The ending was wobbly and the final impact was lost in the disjointed story line. Readers want the resolving clinch. They don't want the beginning of another story, explanations, another character introduced, more information to follow... they want a soppy, wet, unmistakable clinch - the forever and ever kind. The kind that leaves an afterglow.
Other than that... bellissimo! I so, so appreciated this work. I'm a tough grader and I rarely write reviews. This is one more gauge of Sepetys' ability to inspire.
I look forward to watching Sepetys add depth and finesse to her immense potential. I can't wait for the next thing she writes!
79 of 83 people found the following review helpful.
Highly, Highly Recommended
By Tamela Mccann
Ruta Sepetys is one of the finest writers, young adult or otherwise, writing today.
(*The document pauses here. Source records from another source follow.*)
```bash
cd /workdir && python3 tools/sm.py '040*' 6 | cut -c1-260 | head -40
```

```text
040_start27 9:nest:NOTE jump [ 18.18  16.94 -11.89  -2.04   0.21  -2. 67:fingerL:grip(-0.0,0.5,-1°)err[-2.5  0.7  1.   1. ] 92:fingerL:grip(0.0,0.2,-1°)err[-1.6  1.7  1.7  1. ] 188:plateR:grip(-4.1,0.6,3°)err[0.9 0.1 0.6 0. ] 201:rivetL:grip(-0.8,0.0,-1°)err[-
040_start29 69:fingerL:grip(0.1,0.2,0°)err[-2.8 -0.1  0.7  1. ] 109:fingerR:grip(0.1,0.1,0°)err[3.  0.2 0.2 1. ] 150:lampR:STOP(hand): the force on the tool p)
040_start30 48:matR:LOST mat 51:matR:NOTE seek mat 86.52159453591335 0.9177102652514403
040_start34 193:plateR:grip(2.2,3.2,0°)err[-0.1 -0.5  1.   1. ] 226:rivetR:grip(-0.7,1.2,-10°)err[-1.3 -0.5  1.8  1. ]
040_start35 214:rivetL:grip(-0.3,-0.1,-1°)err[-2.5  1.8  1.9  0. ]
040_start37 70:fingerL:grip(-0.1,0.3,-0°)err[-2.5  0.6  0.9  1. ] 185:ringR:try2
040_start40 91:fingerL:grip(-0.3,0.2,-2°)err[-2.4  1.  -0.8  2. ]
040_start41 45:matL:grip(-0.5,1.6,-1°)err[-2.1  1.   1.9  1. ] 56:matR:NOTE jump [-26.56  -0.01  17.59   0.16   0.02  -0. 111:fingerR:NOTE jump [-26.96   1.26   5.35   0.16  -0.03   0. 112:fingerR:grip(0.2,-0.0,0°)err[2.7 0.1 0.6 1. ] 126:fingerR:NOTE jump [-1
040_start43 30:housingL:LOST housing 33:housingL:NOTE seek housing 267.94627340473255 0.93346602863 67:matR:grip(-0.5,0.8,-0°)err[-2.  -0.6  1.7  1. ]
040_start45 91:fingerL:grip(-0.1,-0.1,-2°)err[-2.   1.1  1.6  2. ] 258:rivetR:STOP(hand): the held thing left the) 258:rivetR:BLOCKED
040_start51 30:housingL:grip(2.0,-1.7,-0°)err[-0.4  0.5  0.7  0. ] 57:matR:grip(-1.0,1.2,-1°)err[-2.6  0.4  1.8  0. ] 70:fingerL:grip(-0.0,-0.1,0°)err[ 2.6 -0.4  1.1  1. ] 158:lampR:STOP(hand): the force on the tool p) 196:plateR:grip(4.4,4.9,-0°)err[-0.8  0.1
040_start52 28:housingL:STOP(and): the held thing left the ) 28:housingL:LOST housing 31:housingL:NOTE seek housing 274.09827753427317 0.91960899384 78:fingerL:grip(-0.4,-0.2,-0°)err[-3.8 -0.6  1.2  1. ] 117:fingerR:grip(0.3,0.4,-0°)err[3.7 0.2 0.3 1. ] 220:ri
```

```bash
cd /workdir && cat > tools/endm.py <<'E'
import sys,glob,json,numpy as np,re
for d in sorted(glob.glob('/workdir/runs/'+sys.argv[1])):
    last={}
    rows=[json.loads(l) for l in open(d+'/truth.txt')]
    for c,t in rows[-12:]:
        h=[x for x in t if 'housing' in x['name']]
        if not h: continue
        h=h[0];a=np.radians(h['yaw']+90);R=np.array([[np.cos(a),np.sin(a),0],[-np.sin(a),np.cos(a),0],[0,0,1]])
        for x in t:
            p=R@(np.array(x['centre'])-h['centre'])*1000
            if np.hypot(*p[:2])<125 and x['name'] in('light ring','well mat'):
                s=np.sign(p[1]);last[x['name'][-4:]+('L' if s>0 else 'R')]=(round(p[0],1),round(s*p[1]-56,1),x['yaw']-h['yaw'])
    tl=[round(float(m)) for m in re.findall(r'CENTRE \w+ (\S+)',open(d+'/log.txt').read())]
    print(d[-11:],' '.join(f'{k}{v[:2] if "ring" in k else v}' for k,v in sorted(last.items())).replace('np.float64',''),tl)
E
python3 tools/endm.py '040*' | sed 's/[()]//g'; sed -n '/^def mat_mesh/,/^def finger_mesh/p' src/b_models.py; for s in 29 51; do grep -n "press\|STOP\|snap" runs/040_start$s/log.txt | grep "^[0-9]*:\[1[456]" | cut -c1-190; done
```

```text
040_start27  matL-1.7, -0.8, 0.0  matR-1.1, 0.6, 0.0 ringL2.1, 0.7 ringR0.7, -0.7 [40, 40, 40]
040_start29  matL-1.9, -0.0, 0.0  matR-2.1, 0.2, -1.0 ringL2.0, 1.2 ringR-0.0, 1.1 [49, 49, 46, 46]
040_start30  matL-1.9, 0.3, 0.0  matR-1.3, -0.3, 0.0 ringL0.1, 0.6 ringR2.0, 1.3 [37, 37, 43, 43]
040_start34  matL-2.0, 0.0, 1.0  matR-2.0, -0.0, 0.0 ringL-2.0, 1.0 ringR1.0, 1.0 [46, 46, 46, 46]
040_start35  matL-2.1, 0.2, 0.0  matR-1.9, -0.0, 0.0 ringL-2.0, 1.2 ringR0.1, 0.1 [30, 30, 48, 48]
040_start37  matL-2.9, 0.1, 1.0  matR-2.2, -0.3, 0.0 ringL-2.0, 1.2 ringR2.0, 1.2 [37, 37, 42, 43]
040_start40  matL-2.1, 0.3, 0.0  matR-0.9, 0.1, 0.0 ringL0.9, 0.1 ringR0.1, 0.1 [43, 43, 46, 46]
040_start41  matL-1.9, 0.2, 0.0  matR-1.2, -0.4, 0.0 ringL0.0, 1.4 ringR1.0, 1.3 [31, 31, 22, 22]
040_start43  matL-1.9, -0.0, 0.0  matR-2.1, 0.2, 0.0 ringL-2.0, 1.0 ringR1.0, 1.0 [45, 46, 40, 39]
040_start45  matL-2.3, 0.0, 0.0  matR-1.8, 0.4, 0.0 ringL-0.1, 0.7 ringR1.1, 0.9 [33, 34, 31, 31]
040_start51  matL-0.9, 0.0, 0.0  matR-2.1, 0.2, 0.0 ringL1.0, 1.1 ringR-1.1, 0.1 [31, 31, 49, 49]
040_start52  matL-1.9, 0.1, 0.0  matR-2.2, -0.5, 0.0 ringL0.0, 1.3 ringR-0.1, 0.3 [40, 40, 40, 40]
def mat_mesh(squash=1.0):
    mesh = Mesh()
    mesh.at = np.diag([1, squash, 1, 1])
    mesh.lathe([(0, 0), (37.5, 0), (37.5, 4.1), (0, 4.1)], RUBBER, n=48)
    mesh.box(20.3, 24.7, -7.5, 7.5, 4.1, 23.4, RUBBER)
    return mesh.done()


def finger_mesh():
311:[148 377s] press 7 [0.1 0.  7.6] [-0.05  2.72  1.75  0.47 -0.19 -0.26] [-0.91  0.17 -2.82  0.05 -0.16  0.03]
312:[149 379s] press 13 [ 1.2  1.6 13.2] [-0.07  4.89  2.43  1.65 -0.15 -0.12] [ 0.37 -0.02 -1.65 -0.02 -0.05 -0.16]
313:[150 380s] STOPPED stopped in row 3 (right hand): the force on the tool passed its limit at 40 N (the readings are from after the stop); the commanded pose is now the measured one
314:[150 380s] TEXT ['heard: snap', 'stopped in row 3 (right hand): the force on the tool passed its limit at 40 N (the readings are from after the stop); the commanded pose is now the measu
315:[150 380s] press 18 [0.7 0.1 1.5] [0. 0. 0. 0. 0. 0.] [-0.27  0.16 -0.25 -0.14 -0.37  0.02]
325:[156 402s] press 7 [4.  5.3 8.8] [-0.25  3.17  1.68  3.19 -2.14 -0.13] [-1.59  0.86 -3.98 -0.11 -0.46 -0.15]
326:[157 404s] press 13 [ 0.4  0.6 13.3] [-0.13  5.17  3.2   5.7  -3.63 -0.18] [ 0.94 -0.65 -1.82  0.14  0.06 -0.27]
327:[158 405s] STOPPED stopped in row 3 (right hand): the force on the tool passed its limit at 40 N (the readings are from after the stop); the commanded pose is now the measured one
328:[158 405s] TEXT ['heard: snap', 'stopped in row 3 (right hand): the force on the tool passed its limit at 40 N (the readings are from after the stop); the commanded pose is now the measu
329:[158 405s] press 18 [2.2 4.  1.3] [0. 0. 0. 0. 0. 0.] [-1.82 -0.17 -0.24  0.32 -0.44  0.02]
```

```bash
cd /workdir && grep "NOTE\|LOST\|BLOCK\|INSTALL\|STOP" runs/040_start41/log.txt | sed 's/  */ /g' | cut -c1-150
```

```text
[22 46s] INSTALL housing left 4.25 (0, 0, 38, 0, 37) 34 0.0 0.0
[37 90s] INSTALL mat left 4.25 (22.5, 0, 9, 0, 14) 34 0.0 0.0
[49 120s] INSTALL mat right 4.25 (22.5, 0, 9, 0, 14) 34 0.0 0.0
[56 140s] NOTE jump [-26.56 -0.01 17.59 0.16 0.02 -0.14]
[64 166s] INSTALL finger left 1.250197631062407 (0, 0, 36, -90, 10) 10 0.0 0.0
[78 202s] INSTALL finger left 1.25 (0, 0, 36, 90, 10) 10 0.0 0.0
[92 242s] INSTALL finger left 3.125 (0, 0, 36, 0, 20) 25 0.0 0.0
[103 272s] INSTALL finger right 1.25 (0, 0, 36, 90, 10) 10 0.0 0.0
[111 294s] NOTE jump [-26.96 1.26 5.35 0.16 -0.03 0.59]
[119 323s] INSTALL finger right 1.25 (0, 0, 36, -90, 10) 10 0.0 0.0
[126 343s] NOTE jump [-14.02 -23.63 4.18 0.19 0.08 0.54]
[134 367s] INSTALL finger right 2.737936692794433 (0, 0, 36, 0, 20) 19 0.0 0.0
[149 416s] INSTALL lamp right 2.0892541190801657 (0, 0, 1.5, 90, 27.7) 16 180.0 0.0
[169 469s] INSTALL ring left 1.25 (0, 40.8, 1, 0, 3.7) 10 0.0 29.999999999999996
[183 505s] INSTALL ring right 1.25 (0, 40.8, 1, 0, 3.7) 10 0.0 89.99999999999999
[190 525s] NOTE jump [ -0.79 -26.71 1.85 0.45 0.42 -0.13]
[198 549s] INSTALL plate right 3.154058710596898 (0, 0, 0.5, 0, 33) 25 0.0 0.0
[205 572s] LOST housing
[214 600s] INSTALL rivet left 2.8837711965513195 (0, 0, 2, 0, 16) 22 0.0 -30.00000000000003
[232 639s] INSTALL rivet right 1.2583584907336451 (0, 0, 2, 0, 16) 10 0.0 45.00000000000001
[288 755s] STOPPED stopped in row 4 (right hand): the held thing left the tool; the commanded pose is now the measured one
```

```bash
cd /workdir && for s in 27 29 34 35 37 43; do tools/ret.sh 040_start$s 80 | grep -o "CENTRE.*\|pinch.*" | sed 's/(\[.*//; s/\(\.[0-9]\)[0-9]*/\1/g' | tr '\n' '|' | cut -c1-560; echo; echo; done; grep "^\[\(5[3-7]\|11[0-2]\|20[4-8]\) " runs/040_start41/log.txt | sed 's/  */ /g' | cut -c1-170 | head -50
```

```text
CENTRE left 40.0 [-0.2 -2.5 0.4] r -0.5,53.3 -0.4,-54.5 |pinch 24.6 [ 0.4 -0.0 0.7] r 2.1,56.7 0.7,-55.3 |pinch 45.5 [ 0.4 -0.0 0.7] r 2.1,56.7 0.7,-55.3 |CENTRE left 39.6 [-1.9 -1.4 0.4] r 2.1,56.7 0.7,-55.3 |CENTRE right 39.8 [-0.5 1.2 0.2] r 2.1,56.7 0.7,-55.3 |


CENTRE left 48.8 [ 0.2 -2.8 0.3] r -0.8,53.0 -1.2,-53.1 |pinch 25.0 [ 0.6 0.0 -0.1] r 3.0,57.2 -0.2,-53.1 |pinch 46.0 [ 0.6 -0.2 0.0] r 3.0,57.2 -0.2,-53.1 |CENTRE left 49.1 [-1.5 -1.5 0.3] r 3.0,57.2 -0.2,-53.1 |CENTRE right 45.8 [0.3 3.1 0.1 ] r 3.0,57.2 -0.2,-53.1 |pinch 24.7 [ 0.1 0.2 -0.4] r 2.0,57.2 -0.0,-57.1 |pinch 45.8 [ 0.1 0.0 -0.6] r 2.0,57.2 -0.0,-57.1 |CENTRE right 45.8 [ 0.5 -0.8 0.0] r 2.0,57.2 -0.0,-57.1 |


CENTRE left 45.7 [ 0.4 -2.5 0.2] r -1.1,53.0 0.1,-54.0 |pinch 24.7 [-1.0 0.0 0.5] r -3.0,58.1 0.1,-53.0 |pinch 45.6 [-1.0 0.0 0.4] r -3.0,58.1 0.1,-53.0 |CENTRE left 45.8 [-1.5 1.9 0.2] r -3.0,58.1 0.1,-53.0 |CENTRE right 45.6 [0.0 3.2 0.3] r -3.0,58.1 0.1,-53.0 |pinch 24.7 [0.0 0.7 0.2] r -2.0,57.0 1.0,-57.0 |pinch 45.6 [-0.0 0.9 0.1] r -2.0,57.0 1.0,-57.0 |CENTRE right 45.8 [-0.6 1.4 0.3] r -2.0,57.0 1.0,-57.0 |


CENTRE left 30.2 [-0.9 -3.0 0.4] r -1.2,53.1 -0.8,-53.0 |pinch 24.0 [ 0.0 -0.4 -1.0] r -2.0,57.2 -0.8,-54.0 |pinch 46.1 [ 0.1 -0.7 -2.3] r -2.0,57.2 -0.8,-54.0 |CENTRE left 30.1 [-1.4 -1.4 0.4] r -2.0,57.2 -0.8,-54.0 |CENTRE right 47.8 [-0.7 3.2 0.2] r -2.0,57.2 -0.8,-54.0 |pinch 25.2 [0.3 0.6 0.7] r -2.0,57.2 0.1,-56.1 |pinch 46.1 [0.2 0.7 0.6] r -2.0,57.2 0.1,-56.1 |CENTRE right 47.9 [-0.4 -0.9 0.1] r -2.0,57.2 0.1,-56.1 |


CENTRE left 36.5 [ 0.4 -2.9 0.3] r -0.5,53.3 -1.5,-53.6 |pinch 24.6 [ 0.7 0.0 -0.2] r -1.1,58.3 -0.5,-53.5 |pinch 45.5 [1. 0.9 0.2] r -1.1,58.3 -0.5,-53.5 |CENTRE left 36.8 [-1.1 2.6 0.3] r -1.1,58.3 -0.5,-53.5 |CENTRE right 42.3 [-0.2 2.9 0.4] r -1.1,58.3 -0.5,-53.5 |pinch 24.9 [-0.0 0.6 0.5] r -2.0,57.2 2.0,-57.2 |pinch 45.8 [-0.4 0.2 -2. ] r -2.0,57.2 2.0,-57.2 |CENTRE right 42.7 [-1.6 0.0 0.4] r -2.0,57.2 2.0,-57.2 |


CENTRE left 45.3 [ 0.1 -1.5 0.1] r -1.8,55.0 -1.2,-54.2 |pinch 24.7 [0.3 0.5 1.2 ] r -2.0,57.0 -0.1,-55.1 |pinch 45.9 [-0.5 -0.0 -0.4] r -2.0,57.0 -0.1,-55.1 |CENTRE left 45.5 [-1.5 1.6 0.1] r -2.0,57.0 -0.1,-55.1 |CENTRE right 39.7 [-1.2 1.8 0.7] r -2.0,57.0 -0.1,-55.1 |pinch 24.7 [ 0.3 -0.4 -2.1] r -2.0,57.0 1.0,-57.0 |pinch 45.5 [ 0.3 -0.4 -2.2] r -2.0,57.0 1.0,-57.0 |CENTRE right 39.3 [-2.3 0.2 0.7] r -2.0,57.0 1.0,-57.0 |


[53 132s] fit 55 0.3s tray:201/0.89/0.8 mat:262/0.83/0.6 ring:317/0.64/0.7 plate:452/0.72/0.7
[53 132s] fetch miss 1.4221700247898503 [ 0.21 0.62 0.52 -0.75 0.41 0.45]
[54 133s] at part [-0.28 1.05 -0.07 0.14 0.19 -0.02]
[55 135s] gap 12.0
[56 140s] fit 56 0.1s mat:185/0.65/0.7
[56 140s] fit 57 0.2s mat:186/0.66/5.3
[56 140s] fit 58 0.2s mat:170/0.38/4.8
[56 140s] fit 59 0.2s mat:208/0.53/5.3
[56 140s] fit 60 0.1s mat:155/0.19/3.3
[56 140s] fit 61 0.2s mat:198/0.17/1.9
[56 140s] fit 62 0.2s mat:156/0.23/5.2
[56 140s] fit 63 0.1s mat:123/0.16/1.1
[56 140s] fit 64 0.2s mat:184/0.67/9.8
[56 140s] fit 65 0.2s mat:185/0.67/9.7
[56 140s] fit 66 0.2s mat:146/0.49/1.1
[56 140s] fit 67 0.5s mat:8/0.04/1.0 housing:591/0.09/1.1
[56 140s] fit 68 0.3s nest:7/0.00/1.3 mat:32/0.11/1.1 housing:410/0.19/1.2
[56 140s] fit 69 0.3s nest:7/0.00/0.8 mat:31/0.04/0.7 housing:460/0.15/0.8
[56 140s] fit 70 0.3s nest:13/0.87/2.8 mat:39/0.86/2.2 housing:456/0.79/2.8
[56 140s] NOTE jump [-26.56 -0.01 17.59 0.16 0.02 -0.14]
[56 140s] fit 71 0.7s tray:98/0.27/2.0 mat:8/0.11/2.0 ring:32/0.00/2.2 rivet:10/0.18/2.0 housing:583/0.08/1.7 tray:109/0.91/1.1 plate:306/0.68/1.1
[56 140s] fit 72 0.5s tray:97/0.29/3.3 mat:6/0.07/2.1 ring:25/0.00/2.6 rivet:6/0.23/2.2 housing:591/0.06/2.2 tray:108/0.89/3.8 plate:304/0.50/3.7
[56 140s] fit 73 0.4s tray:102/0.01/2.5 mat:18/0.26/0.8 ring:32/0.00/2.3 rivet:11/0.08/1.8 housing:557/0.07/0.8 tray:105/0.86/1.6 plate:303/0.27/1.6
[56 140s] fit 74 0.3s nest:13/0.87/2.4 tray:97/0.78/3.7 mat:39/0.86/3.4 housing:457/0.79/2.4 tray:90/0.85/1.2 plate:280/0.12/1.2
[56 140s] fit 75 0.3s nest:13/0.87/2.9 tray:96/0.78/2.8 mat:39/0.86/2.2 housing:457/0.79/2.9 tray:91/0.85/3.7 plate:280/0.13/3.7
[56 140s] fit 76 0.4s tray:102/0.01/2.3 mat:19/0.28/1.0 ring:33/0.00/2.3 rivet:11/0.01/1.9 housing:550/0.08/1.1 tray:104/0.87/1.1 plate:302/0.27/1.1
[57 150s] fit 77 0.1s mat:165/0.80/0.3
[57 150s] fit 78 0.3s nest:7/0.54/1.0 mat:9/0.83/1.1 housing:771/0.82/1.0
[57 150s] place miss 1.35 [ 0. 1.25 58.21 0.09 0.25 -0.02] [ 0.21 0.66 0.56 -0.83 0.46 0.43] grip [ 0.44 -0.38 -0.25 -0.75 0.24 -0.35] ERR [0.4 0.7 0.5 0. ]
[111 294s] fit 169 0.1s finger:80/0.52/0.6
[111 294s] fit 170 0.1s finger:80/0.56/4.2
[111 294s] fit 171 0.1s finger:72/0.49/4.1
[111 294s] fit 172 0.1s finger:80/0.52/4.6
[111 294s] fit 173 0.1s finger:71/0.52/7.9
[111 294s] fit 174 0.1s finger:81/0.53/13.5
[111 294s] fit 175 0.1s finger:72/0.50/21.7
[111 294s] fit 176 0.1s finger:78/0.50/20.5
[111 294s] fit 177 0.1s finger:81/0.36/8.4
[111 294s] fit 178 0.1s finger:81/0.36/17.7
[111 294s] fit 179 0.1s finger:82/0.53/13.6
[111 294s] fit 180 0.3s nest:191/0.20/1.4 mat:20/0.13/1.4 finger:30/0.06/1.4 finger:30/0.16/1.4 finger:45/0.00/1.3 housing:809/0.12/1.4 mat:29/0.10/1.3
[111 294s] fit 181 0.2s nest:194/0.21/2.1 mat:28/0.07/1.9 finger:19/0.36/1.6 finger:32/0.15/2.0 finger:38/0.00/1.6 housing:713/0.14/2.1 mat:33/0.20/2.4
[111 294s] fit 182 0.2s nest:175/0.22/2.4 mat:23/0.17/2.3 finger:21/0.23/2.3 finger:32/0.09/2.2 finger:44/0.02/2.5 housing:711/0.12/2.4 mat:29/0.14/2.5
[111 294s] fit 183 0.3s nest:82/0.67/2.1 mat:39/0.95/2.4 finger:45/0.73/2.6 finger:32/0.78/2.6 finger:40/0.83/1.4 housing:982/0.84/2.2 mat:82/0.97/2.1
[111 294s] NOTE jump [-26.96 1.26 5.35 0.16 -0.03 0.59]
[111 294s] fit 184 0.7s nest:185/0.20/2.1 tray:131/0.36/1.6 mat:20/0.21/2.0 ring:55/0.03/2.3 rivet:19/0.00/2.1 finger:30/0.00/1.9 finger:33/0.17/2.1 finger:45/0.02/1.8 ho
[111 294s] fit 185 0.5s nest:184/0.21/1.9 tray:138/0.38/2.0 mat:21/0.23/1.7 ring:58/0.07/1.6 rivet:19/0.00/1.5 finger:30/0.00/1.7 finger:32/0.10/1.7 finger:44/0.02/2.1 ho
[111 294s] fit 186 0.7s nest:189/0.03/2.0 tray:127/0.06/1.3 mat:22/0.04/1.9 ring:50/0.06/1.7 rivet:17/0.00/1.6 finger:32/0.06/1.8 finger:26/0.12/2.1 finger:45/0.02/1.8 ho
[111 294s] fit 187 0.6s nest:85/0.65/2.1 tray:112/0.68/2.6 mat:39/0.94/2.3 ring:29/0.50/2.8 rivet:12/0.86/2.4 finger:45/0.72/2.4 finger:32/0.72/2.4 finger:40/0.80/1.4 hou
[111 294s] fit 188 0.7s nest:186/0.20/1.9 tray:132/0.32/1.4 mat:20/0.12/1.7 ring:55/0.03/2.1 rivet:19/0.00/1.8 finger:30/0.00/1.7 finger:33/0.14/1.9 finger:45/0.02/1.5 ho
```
Her two previous novels, Between Shades of Gray and Out of the Easy, held me enthralled through every page. Now comes Salt to the Sea, and it is everything and more that the others are. But a word to the wise up front...have tissues close by.
There are four points of view telling the story of Salt to the Sea, and each is distinctive, secretive, and profound. We have Emilia, a young Polish girl of fifteen who has faced untold horrors of World War II, and is saved early on by the "knight", Florian. Florian has a major secret of his own; he is carrying something very valuable and is trying to get away to safety while simultaneously exacting revenge on those with whom he worked. Distracting Florian, however, is the young nurse, Joana, a Lithuanian who is leading a rag tag group to the safety of a ship leaving Germany now that Hitler has deemed it all right in the final months of the war. Finally, there is Alfred, a young sailor in the German navy who "writes" letters in his head to his love, Hannelore, while avoiding work and planning a dazzling future.
Though these are the voices we hear, there are so many others involved and each one will wrap themselves around your heart, in particular the Shoe Poet and the Wandering Boy who are assisted in getting on the liner Wilhelm Gustloff along with the others. They are stunning examples of man's inhumanity to man and yet the power of hope and the determination to survive. Sepetys gives them lives that represent so many more who experienced as much trauma or even worse.
So much happens that you will find yourself wanting to totally inhale this story, but make yourself slow down and feel the ache of hunger, the biting cold, the long walks, the deceptions and the triumphs. Sepetys has done her research meticulously and it shows in every word. I cannot rate this one highly enough and I urge you to read it and remember it.